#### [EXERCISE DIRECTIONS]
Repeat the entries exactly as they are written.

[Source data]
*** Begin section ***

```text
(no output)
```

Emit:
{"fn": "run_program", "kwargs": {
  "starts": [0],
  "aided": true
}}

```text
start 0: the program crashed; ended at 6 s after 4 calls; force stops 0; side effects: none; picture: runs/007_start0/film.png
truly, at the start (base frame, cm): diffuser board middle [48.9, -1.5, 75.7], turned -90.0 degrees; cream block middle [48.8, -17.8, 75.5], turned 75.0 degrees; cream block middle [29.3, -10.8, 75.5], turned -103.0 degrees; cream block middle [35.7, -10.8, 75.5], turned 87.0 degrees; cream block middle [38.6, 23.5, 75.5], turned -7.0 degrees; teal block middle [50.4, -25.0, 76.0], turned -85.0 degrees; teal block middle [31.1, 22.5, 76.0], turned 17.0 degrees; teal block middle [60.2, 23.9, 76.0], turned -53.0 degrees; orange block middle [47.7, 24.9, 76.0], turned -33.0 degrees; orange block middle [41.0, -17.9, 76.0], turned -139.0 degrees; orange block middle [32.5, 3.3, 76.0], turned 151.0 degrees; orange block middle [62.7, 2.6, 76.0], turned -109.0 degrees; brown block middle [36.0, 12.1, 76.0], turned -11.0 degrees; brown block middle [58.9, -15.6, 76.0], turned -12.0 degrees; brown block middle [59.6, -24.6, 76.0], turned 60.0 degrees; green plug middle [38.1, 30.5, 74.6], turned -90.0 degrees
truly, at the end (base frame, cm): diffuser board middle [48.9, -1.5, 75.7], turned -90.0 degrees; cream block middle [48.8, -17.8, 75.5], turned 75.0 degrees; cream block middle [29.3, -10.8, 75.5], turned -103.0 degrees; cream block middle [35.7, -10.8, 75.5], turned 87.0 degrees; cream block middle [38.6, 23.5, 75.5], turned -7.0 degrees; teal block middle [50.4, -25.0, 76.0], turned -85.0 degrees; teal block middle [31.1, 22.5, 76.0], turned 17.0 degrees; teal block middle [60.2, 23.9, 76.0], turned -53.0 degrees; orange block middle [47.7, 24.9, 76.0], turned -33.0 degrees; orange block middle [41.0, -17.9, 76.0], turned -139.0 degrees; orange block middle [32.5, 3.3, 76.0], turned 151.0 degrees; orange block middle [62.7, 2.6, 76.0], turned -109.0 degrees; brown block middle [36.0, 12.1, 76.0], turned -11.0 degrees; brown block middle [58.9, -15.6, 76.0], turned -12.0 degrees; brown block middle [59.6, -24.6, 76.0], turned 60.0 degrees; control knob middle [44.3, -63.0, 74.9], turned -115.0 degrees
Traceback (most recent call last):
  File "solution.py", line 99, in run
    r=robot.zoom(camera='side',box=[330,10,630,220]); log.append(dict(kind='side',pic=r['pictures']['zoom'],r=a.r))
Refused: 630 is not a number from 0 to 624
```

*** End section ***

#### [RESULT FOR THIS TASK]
```text
(no output)
```

Emit:
{"fn": "run_program", "kwargs": {
  "starts": [0],
  "aided": true
}}

```text
start 0: the program crashed; ended at 6 s after 4 calls; force stops 0; side effects: none; picture: runs/007_start0/film.png
truly, at the start (base frame, cm): diffuser board middle [48.9, -1.5, 75.7], turned -90.0 degrees; cream block middle [48.8, -17.8, 75.5], turned 75.0 degrees; cream block middle [29.3, -10.8, 75.5], turned -103.0 degrees; cream block middle [35.7, -10.8, 75.5], turned 87.0 degrees; cream block middle [38.6, 23.5, 75.5], turned -7.0 degrees; teal block middle [50.4, -25.0, 76.0], turned -85.0 degrees; teal block middle [31.1, 22.5, 76.0], turned 17.0 degrees; teal block middle [60.2, 23.9, 76.0], turned -53.0 degrees; orange block middle [47.7, 24.9, 76.0], turned -33.0 degrees; orange block middle [41.0, -17.9, 76.0], turned -139.0 degrees; orange block middle [32.5, 3.3, 76.0], turned 151.0 degrees; orange block middle [62.7, 2.6, 76.0], turned -109.0 degrees; brown block middle [36.0, 12.1, 76.0], turned -11.0 degrees; brown block middle [58.9, -15.6, 76.0], turned -12.0 degrees; brown block middle [59.6, -24.6, 76.0], turned 60.0 degrees; green plug middle [38.1, 30.5, 74.6], turned -90.0 degrees
truly, at the end (base frame, cm): diffuser board middle [48.9, -1.5, 75.7], turned -90.0 degrees; cream block middle [48.8, -17.8, 75.5], turned 75.0 degrees; cream block middle [29.3, -10.8, 75.5], turned -103.0 degrees; cream block middle [35.7, -10.8, 75.5], turned 87.0 degrees; cream block middle [38.6, 23.5, 75.5], turned -7.0 degrees; teal block middle [50.4, -25.0, 76.0], turned -85.0 degrees; teal block middle [31.1, 22.5, 76.0], turned 17.0 degrees; teal block middle [60.2, 23.9, 76.0], turned -53.0 degrees; orange block middle [47.7, 24.9, 76.0], turned -33.0 degrees; orange block middle [41.0, -17.9, 76.0], turned -139.0 degrees; orange block middle [32.5, 3.3, 76.0], turned 151.0 degrees; orange block middle [62.7, 2.6, 76.0], turned -109.0 degrees; brown block middle [36.0, 12.1, 76.0], turned -11.0 degrees; brown block middle [58.9, -15.6, 76.0], turned -12.0 degrees; brown block middle [59.6, -24.6, 76.0], turned 60.0 degrees; control knob middle [44.3, -63.0, 74.9], turned -115.0 degrees
Traceback (most recent call last):
  File "solution.py", line 99, in run
    r=robot.zoom(camera='side',box=[330,10,630,220]); log.append(dict(kind='side',pic=r['pictures']['zoom'],r=a.r))
Refused: 630 is not a number from 0 to 624
```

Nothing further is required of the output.